Discusses race-conscious jury selection and highlights strategies for achieving racially mixed juries.

Race in the Jury Box
focuses on the racially unrepresentative jury as one of the remaining barriers to racial equality and a recurring source of controversy in American life. Because members of minority groups remain underrepresented on juries, various communities have tried race-conscious jury selection, termed "affirmative jury selection." The authors argue that affirmative jury selection can insure fairness, verdict legitimization, and public confidence in the justice system. This book offers a critical analysis and systematic examination of possible applications of race-based jury selection, examining the public perception of these measures and their constitutionality.

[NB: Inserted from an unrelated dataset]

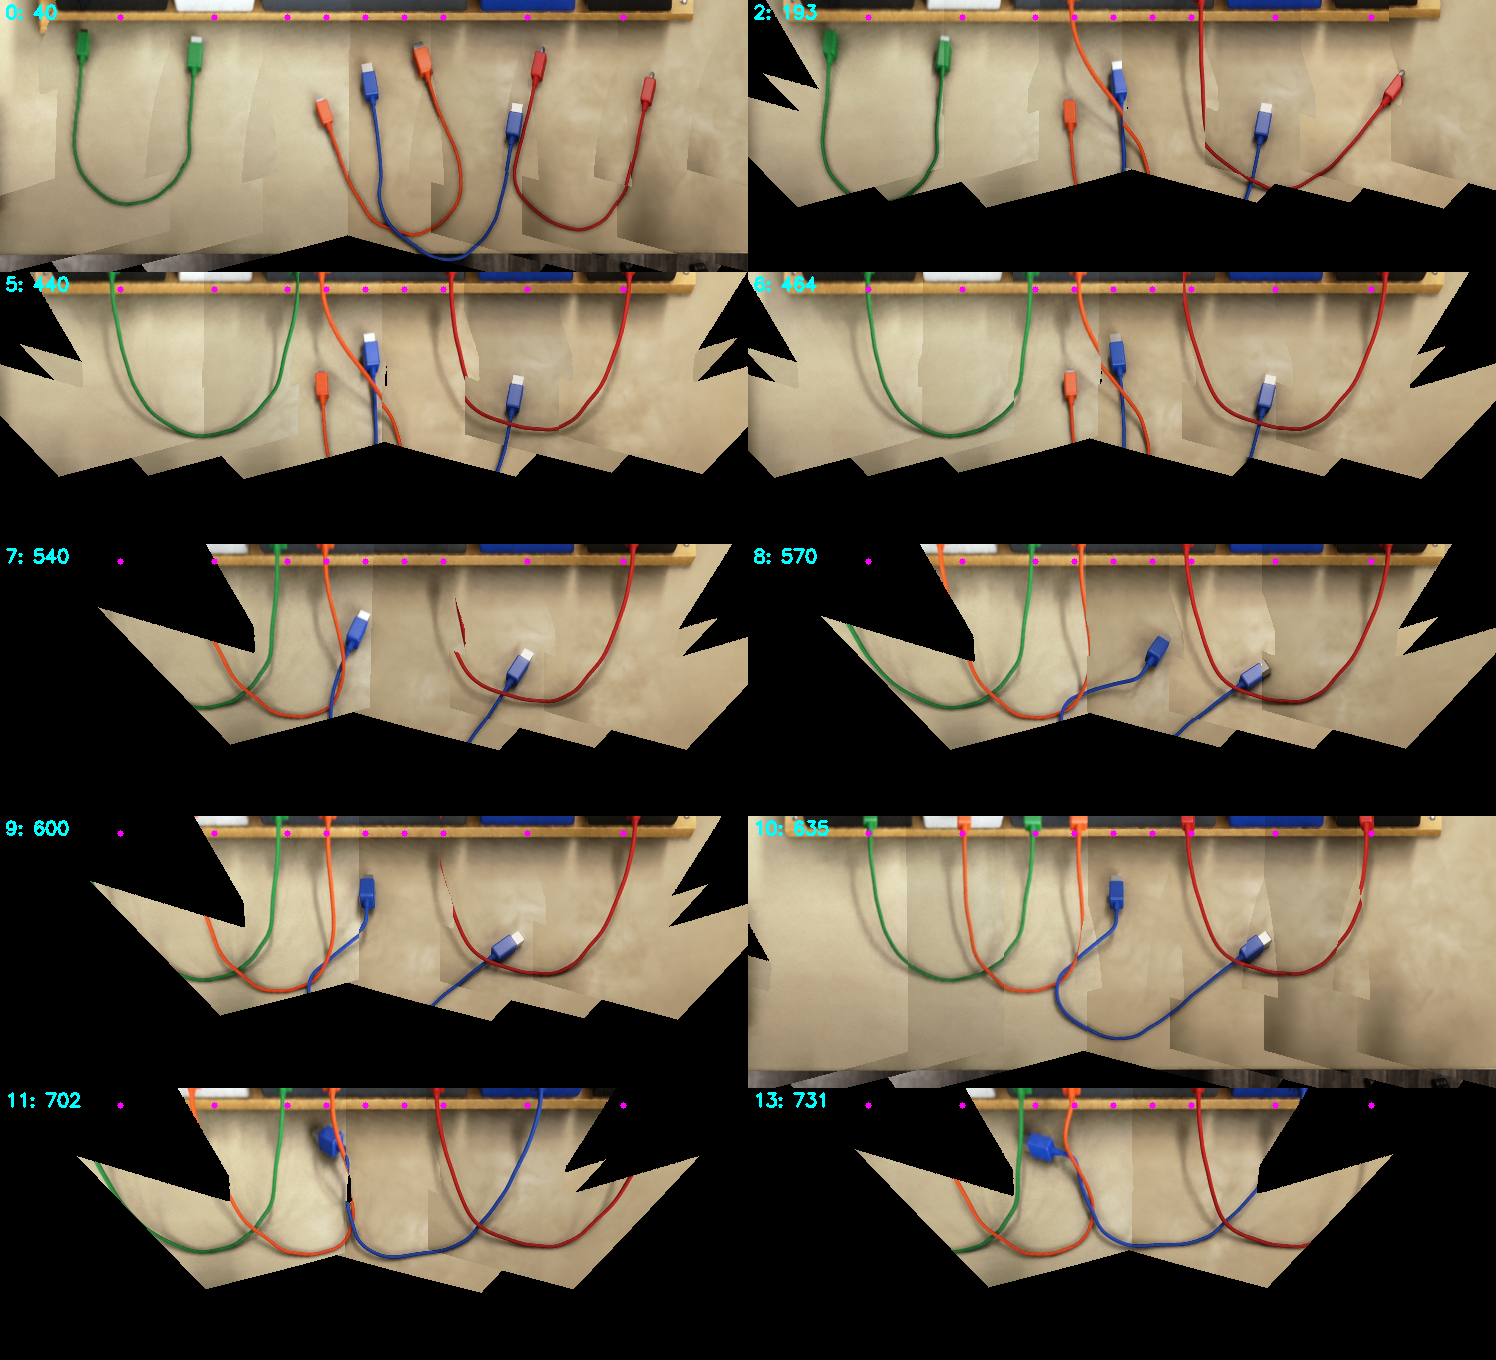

The authors make use of court cases, their own experiences as jury consultants, and jury research, as well as statistical surveys and analysis. The work concludes with the presentation of four strategies for affirmative jury selection.

“Not only do the authors point out (and address) the lack of research concerning affirmative jury selection procedures, but they also unabashedly call for immediate consideration and necessity of reform.” — Criminal Justice Review

“…Race in the Jury Box is an impressively argued book that should find a place on the bookshelf of anyone concerned with the American jury and with racial justice in America today. Fukurai and Krooth are among the most innovative and creative jury researchers today; … [they] not only advance new ideas, but also provide evidence that these ideas can work.” — Justice System Journal

"This is a one-of-a-kind book. In addition to its focus on race, its findings have direct policy relevance. It tackles a very important set of issues within the legal/jurisprudence and social science literatures and an important public policy debate—the causes and consequences of racial exclusion in juries and possible remedies for the problem." — Darnell F. Hawkins, editor of Ethnicity, Race, and Crime: Perspectives Across Time and Place

Hiroshi Fukurai is Associate Professor of Sociology at the University of California at Santa Cruz. Richard Krooth is Visiting Scholar of Sociology at the University of California at Berkeley and teaches International Studies at Golden Gate University. They are the coauthors of Common Destiny: Japan and the United States in the Global Age and (with Edgar W. Butler) of Race and the Jury: Racial Disenfranchisement and the Search for Justice.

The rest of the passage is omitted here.